Его темные глаза, смотревшие на нее в их прежней жизни с заботой, вниманием и трепетом, смотрели теперь совсем иначе.
Жесткость!
Нетерпимость!
Холодность!
Никакого неподчинения не могло быть, он этого не потерпит. Он и озвучивал это не раз, и глаза его об этом постоянно напоминали.
– Так любишь или нет?
– Не знаю… – пожимала она плечами и получала пощечину. – Когда ты пропал, я места себе не находила.
– Ну вот! – И его рот опять требовательно терзал ее губы.
– Но потом, когда нашла… Нашла, оказывается, совсем другого человека… То есть это теперь я узнала, что это был другой человек.

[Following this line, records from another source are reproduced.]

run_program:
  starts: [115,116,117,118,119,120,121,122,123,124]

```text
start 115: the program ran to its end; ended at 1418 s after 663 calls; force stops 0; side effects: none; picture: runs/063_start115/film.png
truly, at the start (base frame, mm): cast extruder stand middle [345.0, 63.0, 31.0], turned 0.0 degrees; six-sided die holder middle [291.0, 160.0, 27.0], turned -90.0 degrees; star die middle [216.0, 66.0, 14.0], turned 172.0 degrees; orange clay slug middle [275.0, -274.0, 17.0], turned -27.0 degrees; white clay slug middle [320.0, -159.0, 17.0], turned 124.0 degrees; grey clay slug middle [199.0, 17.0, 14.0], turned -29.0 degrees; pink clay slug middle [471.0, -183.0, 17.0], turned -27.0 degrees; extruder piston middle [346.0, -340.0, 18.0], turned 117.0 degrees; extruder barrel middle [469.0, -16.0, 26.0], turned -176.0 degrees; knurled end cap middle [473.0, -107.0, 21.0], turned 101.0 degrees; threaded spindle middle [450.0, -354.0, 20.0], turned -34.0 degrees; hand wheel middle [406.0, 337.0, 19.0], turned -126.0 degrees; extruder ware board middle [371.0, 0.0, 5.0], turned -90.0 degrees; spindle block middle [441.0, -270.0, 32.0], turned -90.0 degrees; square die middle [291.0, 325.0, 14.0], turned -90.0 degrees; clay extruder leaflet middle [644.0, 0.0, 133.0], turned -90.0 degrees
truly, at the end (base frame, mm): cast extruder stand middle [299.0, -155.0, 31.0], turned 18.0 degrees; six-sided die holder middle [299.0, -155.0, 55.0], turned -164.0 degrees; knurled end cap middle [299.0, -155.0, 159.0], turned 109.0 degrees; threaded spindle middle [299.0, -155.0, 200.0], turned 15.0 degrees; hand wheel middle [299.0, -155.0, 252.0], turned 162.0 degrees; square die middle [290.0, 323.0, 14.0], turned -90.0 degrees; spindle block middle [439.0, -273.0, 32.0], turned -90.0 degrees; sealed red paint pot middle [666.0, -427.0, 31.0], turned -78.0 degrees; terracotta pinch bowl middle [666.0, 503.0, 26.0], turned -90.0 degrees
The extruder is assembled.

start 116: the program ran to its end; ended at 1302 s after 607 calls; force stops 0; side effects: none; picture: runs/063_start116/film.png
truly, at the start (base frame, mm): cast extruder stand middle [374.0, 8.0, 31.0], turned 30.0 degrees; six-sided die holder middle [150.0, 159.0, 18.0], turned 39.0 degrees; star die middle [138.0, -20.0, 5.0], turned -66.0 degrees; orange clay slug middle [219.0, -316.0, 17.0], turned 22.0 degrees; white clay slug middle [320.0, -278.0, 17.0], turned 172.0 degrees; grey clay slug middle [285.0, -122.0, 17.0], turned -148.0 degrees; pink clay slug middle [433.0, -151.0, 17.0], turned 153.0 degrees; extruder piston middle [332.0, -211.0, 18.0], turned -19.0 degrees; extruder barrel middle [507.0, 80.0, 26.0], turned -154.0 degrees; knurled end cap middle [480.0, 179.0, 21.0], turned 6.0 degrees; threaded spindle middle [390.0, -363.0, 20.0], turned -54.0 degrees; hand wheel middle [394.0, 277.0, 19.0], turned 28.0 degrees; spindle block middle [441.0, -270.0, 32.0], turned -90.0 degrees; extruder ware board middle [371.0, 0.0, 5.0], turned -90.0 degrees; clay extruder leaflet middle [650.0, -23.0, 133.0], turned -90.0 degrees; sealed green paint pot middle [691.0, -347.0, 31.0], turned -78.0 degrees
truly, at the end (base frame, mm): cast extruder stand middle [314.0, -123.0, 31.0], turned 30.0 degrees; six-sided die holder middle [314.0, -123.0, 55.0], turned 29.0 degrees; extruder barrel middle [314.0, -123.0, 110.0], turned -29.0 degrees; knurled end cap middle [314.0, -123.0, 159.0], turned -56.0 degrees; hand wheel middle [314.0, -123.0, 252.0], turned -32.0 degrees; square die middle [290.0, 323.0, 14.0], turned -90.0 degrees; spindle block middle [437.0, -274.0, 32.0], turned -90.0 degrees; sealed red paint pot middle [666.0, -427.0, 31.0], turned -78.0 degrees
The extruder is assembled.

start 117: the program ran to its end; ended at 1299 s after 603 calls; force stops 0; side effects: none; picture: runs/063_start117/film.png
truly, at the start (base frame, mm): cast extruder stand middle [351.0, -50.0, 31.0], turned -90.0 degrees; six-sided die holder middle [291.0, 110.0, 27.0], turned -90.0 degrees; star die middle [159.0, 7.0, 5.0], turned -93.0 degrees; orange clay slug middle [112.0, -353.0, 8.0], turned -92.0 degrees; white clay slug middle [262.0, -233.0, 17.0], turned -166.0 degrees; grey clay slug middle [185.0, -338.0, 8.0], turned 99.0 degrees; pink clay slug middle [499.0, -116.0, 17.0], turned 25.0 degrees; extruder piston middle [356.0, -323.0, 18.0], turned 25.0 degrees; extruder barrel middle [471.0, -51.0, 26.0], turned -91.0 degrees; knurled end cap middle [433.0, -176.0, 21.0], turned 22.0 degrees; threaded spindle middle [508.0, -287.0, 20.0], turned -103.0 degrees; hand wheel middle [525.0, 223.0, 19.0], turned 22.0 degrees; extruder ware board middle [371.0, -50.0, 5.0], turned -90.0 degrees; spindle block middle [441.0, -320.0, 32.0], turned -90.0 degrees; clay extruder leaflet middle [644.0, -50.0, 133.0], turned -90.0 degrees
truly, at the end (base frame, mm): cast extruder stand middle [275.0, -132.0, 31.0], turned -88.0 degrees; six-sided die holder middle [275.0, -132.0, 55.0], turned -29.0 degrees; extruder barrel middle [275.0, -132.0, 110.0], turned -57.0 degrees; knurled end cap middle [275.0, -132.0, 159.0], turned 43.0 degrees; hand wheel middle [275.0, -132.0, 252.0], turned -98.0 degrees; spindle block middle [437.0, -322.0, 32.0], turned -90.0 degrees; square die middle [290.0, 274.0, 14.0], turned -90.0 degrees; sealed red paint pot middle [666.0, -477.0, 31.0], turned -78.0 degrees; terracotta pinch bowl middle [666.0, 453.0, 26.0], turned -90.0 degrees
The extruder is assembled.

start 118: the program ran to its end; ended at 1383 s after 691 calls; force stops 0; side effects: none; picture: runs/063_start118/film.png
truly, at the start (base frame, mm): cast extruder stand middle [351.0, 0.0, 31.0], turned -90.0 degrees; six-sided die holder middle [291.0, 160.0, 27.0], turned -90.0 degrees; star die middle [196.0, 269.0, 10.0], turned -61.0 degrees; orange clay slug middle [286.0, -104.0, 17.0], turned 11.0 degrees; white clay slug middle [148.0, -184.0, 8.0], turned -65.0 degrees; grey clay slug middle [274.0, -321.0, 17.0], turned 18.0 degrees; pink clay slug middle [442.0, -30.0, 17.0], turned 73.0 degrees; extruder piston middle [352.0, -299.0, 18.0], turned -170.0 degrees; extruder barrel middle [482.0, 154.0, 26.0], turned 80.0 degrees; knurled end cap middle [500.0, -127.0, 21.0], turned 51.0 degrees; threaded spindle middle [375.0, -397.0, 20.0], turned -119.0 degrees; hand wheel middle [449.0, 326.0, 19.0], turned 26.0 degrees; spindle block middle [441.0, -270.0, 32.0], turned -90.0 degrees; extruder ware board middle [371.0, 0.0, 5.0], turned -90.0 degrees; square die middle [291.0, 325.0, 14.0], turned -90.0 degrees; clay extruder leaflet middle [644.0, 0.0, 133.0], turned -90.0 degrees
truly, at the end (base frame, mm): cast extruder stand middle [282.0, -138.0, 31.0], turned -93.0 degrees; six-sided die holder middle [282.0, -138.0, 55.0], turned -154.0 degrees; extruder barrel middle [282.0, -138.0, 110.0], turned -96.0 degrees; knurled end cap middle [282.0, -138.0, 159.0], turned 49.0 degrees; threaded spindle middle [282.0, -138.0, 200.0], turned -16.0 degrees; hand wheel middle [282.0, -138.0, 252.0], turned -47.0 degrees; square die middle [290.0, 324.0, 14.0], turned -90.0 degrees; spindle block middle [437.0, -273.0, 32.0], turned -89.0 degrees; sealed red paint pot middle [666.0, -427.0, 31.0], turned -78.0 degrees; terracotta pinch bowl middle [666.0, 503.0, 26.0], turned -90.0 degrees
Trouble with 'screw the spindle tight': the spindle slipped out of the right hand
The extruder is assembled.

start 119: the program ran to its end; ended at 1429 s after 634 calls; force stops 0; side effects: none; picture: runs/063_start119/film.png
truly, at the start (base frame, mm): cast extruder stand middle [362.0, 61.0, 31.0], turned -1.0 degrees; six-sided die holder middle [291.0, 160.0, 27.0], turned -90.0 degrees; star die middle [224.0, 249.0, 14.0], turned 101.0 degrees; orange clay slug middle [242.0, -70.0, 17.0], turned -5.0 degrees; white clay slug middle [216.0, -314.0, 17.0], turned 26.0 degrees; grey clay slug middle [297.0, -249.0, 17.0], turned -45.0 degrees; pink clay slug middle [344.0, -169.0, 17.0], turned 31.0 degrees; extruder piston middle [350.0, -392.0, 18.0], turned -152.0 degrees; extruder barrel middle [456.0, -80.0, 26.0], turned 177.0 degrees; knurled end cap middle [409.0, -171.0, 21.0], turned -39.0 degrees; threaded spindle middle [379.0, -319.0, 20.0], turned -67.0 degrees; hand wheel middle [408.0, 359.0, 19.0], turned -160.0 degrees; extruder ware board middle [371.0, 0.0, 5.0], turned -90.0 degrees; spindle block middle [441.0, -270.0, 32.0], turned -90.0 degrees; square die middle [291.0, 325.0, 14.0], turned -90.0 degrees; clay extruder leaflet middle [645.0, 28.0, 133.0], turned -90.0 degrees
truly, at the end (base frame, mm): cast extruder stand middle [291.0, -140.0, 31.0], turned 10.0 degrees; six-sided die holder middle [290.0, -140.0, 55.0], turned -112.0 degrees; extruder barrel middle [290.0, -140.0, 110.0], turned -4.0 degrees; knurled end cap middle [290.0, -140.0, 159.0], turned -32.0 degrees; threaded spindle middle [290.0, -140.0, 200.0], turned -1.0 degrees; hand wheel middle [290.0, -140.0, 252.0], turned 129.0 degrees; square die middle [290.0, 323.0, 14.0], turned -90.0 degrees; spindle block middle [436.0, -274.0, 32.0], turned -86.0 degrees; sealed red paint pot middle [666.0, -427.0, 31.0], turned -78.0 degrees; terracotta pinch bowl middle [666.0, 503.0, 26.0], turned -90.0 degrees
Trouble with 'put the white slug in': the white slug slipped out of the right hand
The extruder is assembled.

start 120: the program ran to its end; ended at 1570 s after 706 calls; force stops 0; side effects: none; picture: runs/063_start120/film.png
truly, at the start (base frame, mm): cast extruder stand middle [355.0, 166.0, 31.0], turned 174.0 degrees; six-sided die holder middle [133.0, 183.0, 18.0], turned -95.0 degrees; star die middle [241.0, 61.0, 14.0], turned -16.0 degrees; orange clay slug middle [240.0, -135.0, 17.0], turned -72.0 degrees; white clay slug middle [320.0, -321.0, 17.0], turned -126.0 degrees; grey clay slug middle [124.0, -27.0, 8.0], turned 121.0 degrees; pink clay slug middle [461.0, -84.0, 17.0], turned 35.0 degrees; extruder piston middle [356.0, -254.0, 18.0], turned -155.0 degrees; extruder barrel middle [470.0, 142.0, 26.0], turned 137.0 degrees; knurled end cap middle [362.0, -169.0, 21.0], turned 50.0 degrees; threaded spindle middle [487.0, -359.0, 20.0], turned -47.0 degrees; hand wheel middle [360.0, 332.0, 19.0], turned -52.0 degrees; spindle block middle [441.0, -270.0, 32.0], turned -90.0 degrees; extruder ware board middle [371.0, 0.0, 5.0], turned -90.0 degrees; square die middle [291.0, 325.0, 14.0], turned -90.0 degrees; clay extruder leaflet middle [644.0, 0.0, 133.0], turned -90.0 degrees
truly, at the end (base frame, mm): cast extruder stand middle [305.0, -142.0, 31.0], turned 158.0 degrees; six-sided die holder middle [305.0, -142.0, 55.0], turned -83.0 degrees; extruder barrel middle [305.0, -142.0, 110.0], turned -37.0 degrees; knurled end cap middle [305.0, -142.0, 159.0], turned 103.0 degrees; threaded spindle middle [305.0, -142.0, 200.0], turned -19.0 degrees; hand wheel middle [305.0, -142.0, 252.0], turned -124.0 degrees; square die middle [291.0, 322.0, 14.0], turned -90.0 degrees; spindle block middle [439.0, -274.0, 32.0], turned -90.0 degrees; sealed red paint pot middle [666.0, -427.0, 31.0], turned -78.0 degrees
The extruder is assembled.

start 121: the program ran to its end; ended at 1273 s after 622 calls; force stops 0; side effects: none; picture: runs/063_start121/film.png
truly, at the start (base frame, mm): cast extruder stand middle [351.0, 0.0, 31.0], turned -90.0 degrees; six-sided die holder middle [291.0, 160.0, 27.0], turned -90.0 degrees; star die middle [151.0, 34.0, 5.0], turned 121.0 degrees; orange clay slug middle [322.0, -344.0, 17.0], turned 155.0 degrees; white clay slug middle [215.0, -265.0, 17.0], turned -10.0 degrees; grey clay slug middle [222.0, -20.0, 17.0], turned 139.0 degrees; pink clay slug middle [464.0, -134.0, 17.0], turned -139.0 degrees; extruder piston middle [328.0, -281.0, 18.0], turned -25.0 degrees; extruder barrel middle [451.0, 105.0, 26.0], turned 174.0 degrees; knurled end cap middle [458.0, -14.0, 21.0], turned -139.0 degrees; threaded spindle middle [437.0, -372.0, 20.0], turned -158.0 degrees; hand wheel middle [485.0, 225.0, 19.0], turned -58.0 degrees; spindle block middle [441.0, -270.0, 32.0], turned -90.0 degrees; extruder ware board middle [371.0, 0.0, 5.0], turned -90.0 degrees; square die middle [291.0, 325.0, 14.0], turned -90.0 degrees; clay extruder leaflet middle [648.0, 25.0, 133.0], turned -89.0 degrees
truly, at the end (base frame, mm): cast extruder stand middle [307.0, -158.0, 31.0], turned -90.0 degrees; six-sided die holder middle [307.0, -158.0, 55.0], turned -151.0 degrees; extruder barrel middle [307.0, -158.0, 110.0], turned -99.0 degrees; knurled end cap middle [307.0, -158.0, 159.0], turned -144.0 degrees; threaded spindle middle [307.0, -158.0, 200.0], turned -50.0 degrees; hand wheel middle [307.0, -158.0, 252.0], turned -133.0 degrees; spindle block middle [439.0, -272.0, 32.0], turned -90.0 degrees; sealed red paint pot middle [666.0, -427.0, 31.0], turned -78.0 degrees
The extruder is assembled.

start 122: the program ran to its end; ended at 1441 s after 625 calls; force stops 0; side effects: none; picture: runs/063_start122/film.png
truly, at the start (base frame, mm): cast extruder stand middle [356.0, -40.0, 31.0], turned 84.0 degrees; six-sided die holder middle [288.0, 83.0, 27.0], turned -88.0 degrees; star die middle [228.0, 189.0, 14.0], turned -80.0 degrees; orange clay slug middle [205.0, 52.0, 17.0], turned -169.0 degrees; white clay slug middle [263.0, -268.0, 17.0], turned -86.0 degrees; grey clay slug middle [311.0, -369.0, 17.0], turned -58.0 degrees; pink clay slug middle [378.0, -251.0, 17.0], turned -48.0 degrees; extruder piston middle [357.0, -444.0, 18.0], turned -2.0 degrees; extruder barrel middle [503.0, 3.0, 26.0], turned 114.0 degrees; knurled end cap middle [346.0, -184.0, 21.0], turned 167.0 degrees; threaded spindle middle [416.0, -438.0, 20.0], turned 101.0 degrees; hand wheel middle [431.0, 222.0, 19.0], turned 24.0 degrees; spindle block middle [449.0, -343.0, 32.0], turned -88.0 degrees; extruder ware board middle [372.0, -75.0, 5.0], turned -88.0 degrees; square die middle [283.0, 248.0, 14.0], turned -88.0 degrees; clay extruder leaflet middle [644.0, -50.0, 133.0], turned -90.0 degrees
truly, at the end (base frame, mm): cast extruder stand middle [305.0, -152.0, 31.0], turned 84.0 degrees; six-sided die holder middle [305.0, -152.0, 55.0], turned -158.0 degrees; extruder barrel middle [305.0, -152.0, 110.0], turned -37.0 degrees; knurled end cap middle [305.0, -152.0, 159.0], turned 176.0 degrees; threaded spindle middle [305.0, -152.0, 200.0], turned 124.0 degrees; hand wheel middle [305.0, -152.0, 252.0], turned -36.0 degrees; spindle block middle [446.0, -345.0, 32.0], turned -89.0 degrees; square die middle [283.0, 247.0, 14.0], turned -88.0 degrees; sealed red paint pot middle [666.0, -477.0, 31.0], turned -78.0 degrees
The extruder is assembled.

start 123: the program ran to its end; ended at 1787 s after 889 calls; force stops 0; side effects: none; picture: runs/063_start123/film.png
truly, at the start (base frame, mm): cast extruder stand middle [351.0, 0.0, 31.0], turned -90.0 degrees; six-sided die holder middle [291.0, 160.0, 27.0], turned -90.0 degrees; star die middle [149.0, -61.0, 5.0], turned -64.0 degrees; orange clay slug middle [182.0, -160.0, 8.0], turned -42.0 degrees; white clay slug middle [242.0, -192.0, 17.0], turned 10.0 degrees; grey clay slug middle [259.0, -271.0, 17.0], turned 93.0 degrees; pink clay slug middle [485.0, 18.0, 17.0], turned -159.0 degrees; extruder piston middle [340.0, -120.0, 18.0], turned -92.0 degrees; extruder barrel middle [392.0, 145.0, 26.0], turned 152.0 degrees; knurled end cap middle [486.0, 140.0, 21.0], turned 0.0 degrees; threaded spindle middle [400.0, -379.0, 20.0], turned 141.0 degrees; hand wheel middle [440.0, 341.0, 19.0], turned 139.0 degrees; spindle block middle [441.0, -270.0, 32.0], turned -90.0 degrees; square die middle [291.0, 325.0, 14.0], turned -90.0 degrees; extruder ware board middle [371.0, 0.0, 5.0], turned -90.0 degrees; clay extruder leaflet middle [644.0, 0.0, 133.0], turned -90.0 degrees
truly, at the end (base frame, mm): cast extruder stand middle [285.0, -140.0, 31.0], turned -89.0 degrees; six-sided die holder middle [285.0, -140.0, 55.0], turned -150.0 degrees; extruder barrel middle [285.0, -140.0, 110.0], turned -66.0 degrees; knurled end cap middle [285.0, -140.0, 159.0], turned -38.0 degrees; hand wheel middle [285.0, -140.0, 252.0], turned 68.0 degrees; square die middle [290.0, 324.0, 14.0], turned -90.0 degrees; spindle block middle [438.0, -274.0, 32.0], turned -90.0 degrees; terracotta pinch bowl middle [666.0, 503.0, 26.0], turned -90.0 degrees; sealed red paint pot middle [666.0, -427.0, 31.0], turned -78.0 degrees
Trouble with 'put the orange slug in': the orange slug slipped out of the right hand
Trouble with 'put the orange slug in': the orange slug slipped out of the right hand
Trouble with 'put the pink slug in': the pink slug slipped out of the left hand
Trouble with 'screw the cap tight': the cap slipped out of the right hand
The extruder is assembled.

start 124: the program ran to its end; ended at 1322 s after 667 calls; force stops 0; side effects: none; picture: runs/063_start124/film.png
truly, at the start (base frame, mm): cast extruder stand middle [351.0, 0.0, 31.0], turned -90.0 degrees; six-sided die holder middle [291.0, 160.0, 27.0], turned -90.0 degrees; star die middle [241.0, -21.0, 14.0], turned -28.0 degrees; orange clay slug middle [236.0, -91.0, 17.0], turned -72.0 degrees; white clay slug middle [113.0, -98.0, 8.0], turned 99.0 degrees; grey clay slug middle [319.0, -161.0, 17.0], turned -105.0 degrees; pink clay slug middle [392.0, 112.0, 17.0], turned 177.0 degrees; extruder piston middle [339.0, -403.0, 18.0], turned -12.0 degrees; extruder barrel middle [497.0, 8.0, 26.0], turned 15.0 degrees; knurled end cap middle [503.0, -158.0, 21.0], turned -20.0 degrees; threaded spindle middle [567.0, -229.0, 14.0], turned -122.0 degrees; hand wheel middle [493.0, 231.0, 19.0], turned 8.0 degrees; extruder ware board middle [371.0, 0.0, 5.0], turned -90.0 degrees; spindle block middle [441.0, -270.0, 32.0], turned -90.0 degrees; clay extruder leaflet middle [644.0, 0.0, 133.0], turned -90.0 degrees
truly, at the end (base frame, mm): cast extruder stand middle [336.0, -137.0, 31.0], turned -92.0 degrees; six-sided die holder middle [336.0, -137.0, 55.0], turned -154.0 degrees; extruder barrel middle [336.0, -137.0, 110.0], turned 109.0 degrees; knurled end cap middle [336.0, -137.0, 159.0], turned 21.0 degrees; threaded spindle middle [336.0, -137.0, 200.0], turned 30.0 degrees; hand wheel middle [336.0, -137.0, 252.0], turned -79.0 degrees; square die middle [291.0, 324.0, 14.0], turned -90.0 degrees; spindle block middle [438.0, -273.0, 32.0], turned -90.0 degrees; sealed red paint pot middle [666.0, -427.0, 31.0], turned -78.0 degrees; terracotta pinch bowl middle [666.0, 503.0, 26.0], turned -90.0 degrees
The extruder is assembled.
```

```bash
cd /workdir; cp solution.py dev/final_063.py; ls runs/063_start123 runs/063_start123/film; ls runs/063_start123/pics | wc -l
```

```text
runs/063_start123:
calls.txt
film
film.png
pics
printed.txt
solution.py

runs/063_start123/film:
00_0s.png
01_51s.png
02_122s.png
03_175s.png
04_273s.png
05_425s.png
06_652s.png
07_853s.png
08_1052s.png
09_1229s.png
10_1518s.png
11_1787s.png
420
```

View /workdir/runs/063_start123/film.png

Но тогда, когда я хоронила, я думала, что хороню тебя!!! Тебя, который обманывал меня целых три года!
– В чем я тебя обманывал? – в искусственном изумлении приподнимал он брови.
– Но ты ведь не тот, за кого себя выдаешь!
– Кто сказал? – снова разыгрывал он удивление.
– Но…
– Никто этого не знает и не узнает никогда. В том смысле, что доказать это будет невозможно, даже если кто-то и попытается. Так что, милая моя, хватит дуть губки, надо собираться в дальнюю дорогу.
Никуда она ехать с ним не хотела, но снова странным образом подчинялась его требованиям. Послушно усаживалась в кресло приглашенного парикмахера. И с молчаливым страданием в глазах наблюдала за тем, как тот безжалостно кромсает ее волосы, обнажая шею, уши и лоб. Как красит ее русые пряди, укладывает их, непривычно зачесывая назад.